Podobnie błędne wnioski wysunięto wobec jaj kurzych, w których produktem do wytworzenia TMAO były cholina oraz fosfatydylocholina. Jak pisze Chris Kresser w swym artykule (link), istnieją badania całkiem sprzeczne z twierdzeniem, że jaja kurze mogą przyczyniać się do zwiększenia ryzyka rozwoju chorób serca. Poza tym, jaja kurze są bogatym źródłem substancji działających ochronnie na układ krwionośny (wit. C, E, B12, kwas foliowy). W 2012 roku dr. Mat Lalonde na sympozjum Ancestral Health Symposium zaprezentował własną wersję indeksu gęstości pokarmów, z której wynika, że jaja kurze, a zwłaszcza żółtko są bardzo bogatym źródłem wielu substancji odżywczych (link).
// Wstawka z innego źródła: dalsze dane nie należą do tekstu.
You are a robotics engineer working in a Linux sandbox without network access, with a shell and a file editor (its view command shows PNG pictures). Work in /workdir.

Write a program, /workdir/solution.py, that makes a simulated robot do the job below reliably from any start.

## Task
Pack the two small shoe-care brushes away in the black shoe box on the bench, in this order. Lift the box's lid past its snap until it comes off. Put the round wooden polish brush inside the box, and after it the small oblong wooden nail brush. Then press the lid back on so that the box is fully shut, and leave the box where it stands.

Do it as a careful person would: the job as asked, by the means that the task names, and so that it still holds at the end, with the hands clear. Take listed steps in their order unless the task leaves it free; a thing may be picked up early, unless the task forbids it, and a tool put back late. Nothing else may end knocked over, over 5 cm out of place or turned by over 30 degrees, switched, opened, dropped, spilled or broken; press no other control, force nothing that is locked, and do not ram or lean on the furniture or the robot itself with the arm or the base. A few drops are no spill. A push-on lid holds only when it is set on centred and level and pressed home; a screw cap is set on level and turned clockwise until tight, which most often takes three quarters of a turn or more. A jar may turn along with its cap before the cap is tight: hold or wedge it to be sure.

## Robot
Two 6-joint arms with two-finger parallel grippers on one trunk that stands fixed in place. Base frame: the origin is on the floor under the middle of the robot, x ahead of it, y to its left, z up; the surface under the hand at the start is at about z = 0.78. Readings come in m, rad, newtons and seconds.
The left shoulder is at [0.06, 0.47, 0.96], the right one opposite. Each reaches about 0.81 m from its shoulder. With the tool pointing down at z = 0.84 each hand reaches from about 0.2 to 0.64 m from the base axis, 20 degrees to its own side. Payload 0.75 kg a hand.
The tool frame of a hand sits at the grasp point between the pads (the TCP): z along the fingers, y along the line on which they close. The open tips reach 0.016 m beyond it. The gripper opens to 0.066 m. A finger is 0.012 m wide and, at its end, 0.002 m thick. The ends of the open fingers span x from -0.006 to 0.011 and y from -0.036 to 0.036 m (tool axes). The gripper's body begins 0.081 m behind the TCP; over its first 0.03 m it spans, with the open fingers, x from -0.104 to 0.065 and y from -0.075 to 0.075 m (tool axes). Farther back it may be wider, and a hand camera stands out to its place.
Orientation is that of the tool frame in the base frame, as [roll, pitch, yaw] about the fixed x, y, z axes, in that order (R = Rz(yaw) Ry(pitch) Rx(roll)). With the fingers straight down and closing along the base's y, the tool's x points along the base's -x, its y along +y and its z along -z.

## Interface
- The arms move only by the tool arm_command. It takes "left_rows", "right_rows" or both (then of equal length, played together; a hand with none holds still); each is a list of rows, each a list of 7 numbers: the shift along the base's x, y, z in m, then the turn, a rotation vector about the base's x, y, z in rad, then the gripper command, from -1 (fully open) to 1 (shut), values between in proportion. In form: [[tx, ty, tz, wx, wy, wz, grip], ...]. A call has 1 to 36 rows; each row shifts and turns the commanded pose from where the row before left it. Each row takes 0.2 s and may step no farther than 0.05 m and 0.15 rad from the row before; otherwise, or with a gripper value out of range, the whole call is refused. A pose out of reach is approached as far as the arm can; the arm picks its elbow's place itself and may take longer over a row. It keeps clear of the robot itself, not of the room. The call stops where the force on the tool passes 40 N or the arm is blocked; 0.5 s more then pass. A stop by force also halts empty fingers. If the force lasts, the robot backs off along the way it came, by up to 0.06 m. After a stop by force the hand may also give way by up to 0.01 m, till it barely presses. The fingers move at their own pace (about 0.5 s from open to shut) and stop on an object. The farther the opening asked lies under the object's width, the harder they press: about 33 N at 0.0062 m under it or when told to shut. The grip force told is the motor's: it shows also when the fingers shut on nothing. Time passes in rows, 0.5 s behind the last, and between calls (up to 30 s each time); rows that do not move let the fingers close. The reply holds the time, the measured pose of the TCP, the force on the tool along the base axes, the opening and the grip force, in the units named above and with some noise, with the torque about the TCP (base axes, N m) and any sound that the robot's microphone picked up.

W rzeczywistości, jak pisze Ch. Kresser, największym źródłem surowców dla bakterii wytwarzających TMAO są owoce morza i dostarczają ich w dużo większych ilościach niż mięso czerwone (np. halibut zawiera ich 100 razy więcej). Dobrze natomiast udokumentowane jest, że spożycie owoców morza, również ze względu na zawartość wielonienasyconych kwasów tłuszczowych z rodziny n-3 jest negatywnie skorelowane z występowaniem chorób serca (chodź nie wszystkie badania są zgodne). Jak wspomniano powyżej, S. Lindeberg odniósł się zarówno w komentarzu, że istnieją populacje łowiecko-zbierackie u których choroby serca nie występują bądź występują bardzo rzadko. Fakt ten potwierdza m.in. własnymi badaniami, jakie przeprowadził na mieszkańcach wyspy Kitava w latach 90-tych. O badaniach tych, a także wynikach pisał w swej książce "Food and Western Disease: Health and Nutrition from and Evolutionary Perspective" (2010) (więcej o autorze). Kresser warto podkreśla w swym artykule (link), że najwyższe stężenie TMAO we krwi obecna jest u ludzi, których dieta jest oparta w głównej mierze na produktach zbożowych. Żywność ta sprzyja rozwojowi G- beztlenowych bakterii z rodzaju Prevotella. Co stanowi kolejny argument za tym, że żywność współczesna nie sprzyja prawidłowo rozwiniętej mikroflorze jelitowej.
Podsumowując
Zarówno produkty mięsne jak również jaja kurze są wartościowym składnikiem diety człowieka i nie należy z nich rezygnować. Aterogenne właściwości po spożyciu tych produktów obserwowane są w momencie gdy skład mikroflory jelitowej jest zaburzony. A powodem tego jest żywność przetworzona, w tym produkty zbożowe.